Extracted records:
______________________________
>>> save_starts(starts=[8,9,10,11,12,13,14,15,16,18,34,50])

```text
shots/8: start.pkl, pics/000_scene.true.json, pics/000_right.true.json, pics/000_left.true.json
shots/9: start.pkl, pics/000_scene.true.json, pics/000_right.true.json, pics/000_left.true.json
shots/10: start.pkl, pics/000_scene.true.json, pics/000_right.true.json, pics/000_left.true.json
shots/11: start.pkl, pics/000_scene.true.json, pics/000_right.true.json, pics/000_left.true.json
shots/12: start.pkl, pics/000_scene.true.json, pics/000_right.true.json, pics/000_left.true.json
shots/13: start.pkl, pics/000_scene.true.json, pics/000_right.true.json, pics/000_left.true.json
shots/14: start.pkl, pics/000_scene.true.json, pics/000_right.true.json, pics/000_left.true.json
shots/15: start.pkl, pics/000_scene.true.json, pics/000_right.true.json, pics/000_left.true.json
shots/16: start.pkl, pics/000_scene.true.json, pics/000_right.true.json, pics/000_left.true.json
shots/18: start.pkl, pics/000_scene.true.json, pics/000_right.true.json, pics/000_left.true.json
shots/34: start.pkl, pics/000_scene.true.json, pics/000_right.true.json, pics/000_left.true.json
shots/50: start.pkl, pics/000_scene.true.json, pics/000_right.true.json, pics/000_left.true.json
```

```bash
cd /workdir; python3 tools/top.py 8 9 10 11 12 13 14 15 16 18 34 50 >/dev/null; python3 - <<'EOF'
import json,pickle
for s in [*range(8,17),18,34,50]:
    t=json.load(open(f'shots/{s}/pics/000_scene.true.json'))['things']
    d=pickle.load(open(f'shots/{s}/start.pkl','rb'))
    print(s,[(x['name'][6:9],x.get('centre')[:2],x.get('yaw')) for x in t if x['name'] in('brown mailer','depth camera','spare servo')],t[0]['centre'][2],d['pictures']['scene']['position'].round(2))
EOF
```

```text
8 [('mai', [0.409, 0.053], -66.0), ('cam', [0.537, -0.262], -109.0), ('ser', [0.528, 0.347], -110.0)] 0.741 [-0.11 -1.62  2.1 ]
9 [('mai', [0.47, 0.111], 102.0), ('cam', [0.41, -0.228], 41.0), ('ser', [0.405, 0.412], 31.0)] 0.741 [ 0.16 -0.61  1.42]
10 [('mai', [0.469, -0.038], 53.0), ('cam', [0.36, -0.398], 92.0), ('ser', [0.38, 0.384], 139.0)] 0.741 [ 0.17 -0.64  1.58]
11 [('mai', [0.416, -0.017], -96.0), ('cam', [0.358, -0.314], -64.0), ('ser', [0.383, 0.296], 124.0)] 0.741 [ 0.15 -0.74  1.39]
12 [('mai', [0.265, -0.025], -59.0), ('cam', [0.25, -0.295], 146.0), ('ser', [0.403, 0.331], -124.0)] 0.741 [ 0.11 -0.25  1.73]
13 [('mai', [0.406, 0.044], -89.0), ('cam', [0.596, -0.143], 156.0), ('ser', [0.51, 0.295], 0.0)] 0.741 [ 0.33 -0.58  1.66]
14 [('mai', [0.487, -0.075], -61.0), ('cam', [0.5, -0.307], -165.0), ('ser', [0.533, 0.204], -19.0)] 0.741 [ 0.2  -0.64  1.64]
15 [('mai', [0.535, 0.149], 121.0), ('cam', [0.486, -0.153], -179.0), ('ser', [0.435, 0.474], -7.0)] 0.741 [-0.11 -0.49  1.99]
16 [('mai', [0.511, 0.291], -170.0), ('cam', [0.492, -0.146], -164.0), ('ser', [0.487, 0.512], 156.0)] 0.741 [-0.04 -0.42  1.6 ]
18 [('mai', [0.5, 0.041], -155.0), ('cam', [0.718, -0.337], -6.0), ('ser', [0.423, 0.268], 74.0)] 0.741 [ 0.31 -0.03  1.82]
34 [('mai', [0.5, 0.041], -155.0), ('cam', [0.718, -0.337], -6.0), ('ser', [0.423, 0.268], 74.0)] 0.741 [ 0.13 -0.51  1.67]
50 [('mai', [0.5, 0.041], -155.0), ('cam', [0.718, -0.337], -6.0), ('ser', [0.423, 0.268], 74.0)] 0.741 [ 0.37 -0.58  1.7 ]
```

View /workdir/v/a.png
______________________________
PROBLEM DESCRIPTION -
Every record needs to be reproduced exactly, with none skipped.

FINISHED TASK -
>>> save_starts(starts=[8,9,10,11,12,13,14,15,16,18,34,50])

```text
shots/8: start.pkl, pics/000_scene.true.json, pics/000_right.true.json, pics/000_left.true.json
shots/9: start.pkl, pics/000_scene.true.json, pics/000_right.true.json, pics/000_left.true.json
shots/10: start.pkl, pics/000_scene.true.json, pics/000_right.true.json, pics/000_left.true.json
shots/11: start.pkl, pics/000_scene.true.json, pics/000_right.true.json, pics/000_left.true.json
shots/12: start.pkl, pics/000_scene.true.json, pics/000_right.true.json, pics/000_left.true.json
shots/13: start.pkl, pics/000_scene.true.json, pics/000_right.true.json, pics/000_left.true.json
shots/14: start.pkl, pics/000_scene.true.json, pics/000_right.true.json, pics/000_left.true.json
shots/15: start.pkl, pics/000_scene.true.json, pics/000_right.true.json, pics/000_left.true.json
shots/16: start.pkl, pics/000_scene.true.json, pics/000_right.true.json, pics/000_left.true.json
shots/18: start.pkl, pics/000_scene.true.json, pics/000_right.true.json, pics/000_left.true.json
shots/34: start.pkl, pics/000_scene.true.json, pics/000_right.true.json, pics/000_left.true.json
shots/50: start.pkl, pics/000_scene.true.json, pics/000_right.true.json, pics/000_left.true.json
```

```bash
cd /workdir; python3 tools/top.py 8 9 10 11 12 13 14 15 16 18 34 50 >/dev/null; python3 - <<'EOF'
import json,pickle
for s in [*range(8,17),18,34,50]:
    t=json.load(open(f'shots/{s}/pics/000_scene.true.json'))['things']
    d=pickle.load(open(f'shots/{s}/start.pkl','rb'))
    print(s,[(x['name'][6:9],x.get('centre')[:2],x.get('yaw')) for x in t if x['name'] in('brown mailer','depth camera','spare servo')],t[0]['centre'][2],d['pictures']['scene']['position'].round(2))
EOF
```

```text
8 [('mai', [0.409, 0.053], -66.0), ('cam', [0.537, -0.262], -109.0), ('ser', [0.528, 0.347], -110.0)] 0.741 [-0.11 -1.62  2.1 ]
9 [('mai', [0.47, 0.111], 102.0), ('cam', [0.41, -0.228], 41.0), ('ser', [0.405, 0.412], 31.0)] 0.741 [ 0.16 -0.61  1.42]
10 [('mai', [0.469, -0.038], 53.0), ('cam', [0.36, -0.398], 92.0), ('ser', [0.38, 0.384], 139.0)] 0.741 [ 0.17 -0.64  1.58]
11 [('mai', [0.416, -0.017], -96.0), ('cam', [0.358, -0.314], -64.0), ('ser', [0.383, 0.296], 124.0)] 0.741 [ 0.15 -0.74  1.39]
12 [('mai', [0.265, -0.025], -59.0), ('cam', [0.25, -0.295], 146.0), ('ser', [0.403, 0.331], -124.0)] 0.741 [ 0.11 -0.25  1.73]
13 [('mai', [0.406, 0.044], -89.0), ('cam', [0.596, -0.143], 156.0), ('ser', [0.51, 0.295], 0.0)] 0.741 [ 0.33 -0.58  1.66]
14 [('mai', [0.487, -0.075], -61.0), ('cam', [0.5, -0.307], -165.0), ('ser', [0.533, 0.204], -19.0)] 0.741 [ 0.2  -0.64  1.64]
15 [('mai', [0.535, 0.149], 121.0), ('cam', [0.486, -0.153], -179.0), ('ser', [0.435, 0.474], -7.0)] 0.741 [-0.11 -0.49  1.99]
16 [('mai', [0.511, 0.291], -170.0), ('cam', [0.492, -0.146], -164.0), ('ser', [0.487, 0.512], 156.0)] 0.741 [-0.04 -0.42  1.6 ]
18 [('mai', [0.5, 0.041], -155.0), ('cam', [0.718, -0.337], -6.0), ('ser', [0.423, 0.268], 74.0)] 0.741 [ 0.31 -0.03  1.82]
34 [('mai', [0.5, 0.041], -155.0), ('cam', [0.718, -0.337], -6.0), ('ser', [0.423, 0.268], 74.0)] 0.741 [ 0.13 -0.51  1.67]
50 [('mai', [0.5, 0.041], -155.0), ('cam', [0.718, -0.337], -6.0), ('ser', [0.423, 0.268], 74.0)] 0.741 [ 0.37 -0.58  1.7 ]
```

View /workdir/v/a.png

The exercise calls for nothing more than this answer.